The Noodles & The Tanks

 Pitching Hollywood

Can you smell it? That’s fear. It’s not coming from me, though. I wear a good deodorant.

AFM at Loews Hotel Santa MonicaI spent the summer in Los Angeles—specifically North Hollywood, right down the street from Universal Pictures. As I do every several weeks, I meet with film companies, pitch stories and leave my material—scripts and film treatments—to be reviewed. A meeting can be anywhere from twenty minutes (that’s my shortest) to several hours. It can also involve food, but more often it’s in an office somewhere in Beverly Hills or Wilshire Blvd.

I typically go into a meeting with at least eight to ten stories under my belt in all stages of development. I’ve pitched everything
from all ten to just one. After every meeting, I’ve been asked to provide a film treatment or completed movie script. (That’s a pretty good average.)

I write in almost every genre—from comedy and chick flicks to young adult and drama—you name it. That’s because I adore a great story, I love writing and I’m prolific. I watch more movies than anyone I know, and I tend to watch them more than once. I read and I admire book lovers, bibliophiles and authors. I write books, too—lots of them. I believe that success comes when you love what you do.

There’s a lot of confusion about what Hollywood is looking for. In fact, that’s the main question not just with writers, but with
film makers themselves. What’s the next best thing?
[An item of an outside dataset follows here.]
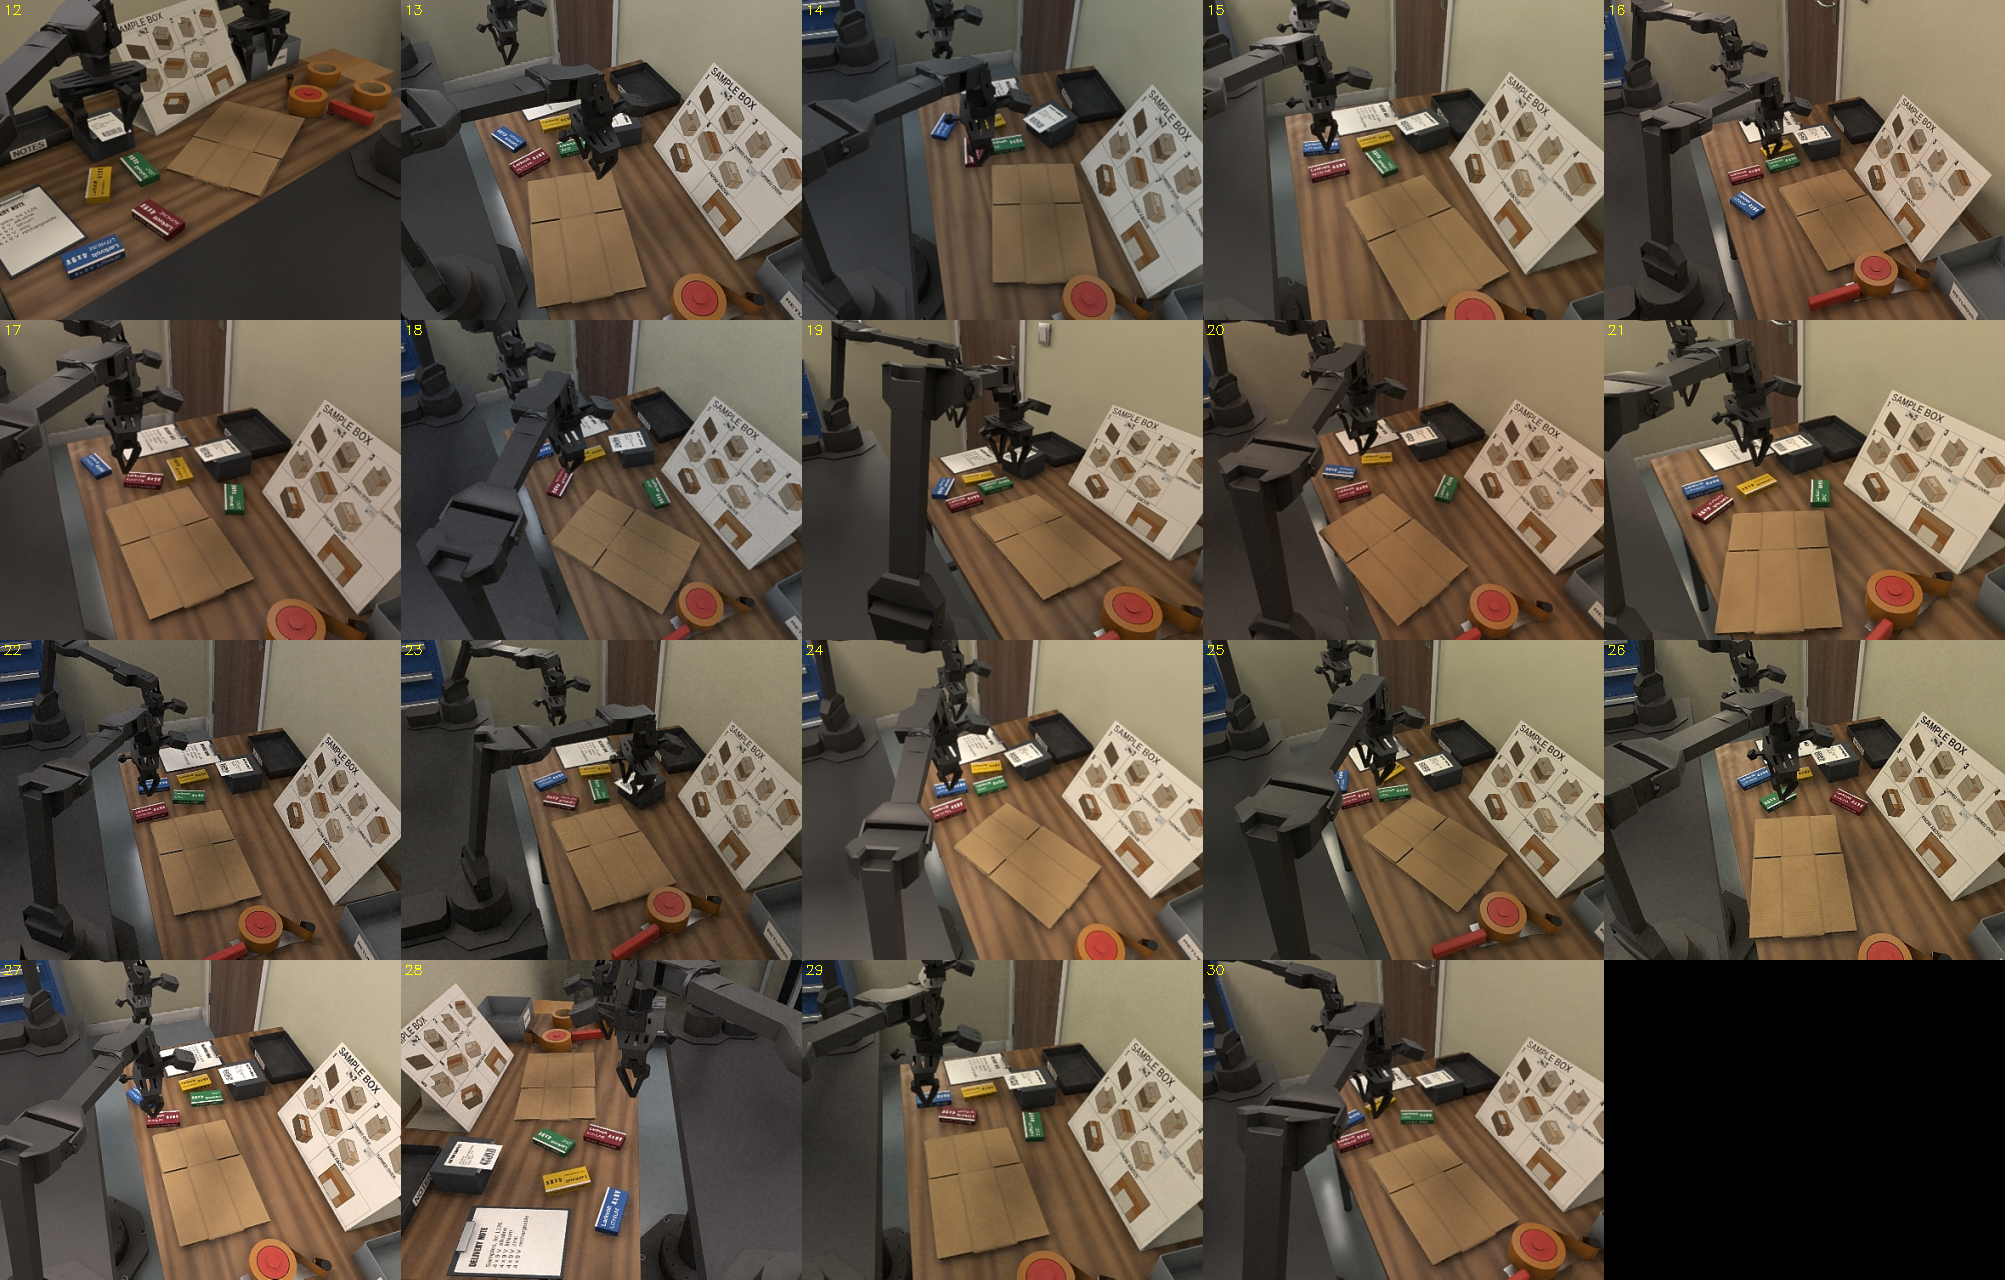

The answer is: the next best thing is what you believe it is. It’s what you’ve written for a target audience you know intimately.  You conjured the story, so it must have bubbled up from that magical place. The one when you get goose bumps not just after you wrote it, but as you’re writing it.

If it’s good, and I assume it is, then trust it will find a home. I do. That’s why I don’t sweat in meetings. Well, that, and my deodorant.

Since I’ve already set forces in motion, I expect that they’ll be realized.

Here’s who I’ve met—people who are fearful. I call them Noodles because they’re slippery, without much substance, and they easily fall through your fingers. They often make sounds like “hmmm,” and “ummm,” without any kind of  declaration of what they felt or thought about a story. Their livelihood depends on whether they should take a chance on your work—or someone else’s. Taking a chance means a studio and distributor spend lots of money. If they make the wrong choice and the movie bombs, someone might call them out on it.

Noodles don’t like to take a chance. They want certainty. And we all know what that means.

This is what I like—the people who are fearless. I call them Tanks. Things bounce off of them and they often make comments like, “I hate it, I like it, I’m impressed, I’m offended, I feel, I think…” That’s a good thing. I know where I stand as a writer.  Hell, I know where I stand as a human. Tanks move boldly forward.

There’s something to be said about living courageously and passionately. And yes, you’ll hear, “no” from time to time.

Again, I’m not afraid. I’m not worried my story isn’t good. Not every movie script is right for every film company.

By the way, I’m not particularly offended by the Noodles. They simply need someone—that’s you—to ask this question: “What is it you like?” Abruptly, you’ll find the conversation turning into a discussion instead of a pitch. That’s okay. If you listen, you’ll get a story out of it.

Maybe not one you’ve written, but one you’d like to write.

–   Jennifer

Email me by hitting the Contact Button. I reply to everyone. The Witch and the Devil’s Son is being rereleased with a fancy new book jacket—thanks friends from Universal Pictures—and will be available on Kindle. Cheap. Because that’s the way we like it.  If you want to respond, I look forward to your comments.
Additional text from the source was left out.